Rick and Kay help us find hope in God, hope in ourselves and hope in each other. In the “hope for mental health” group we laugh, cry and share each others’ burdens and victories. We at “hope” seek to impact as many as God gives us. And as our leadership ability and leadership capacity increases God will send more.
Right now, we are having important and significant healing conversations in the “hope” group with as many as eight at a time and as few as one. And I feel, every time just one person has the opportunity to be listened to, validated, and encouraged, it is more than worth the effort to make “hope for mental health” available to them.
Half of us in this room will suffer from some form of mental illness in our lifetime. Let me say that again. Half the people in the nation, half of us in this room, will suffer from some form of mental illness in our lifetime. If it is you or someone you know you don’t have to go through it alone.
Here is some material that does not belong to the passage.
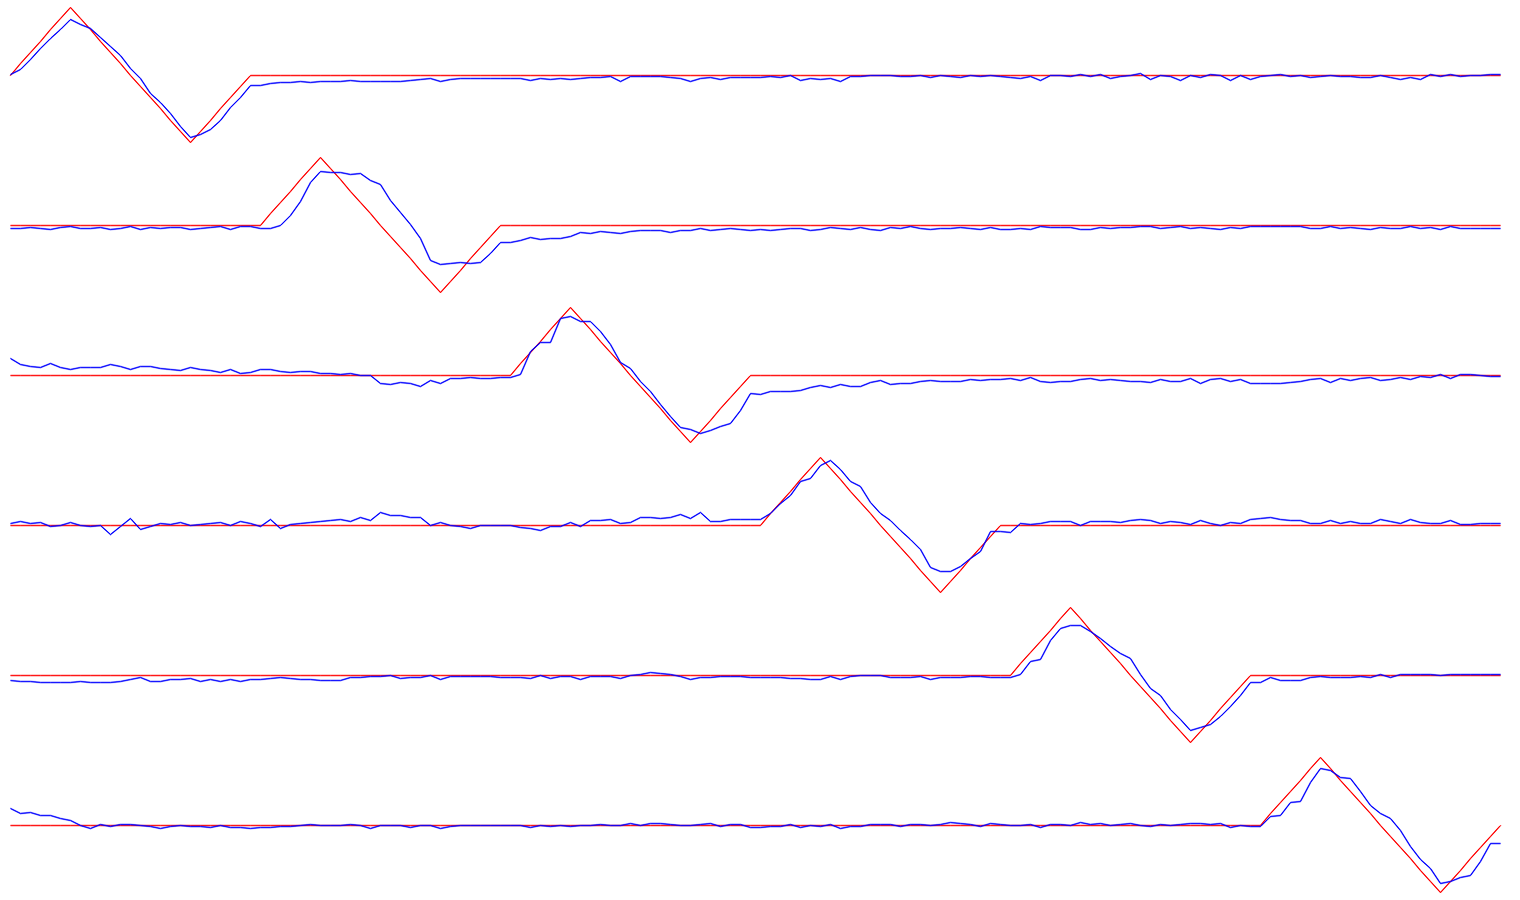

Jesus loves you and your loved one, just the way you are. But he loves you too much to leave you that way. There is hope and help for you or someone you love.
Take the risk and reach out to us.
We have been there and we are here for you through “hope for mental health.” I know the pain of being locked out of someone’s heart, you and someone you love will never be locked out of our hearts.
The following is Matthew West singing “Broken Things.” Please read and listen to the words. I think Matthew sums up what God can do with each of us, if we let Him.
Thank you for letting me share my heart with you.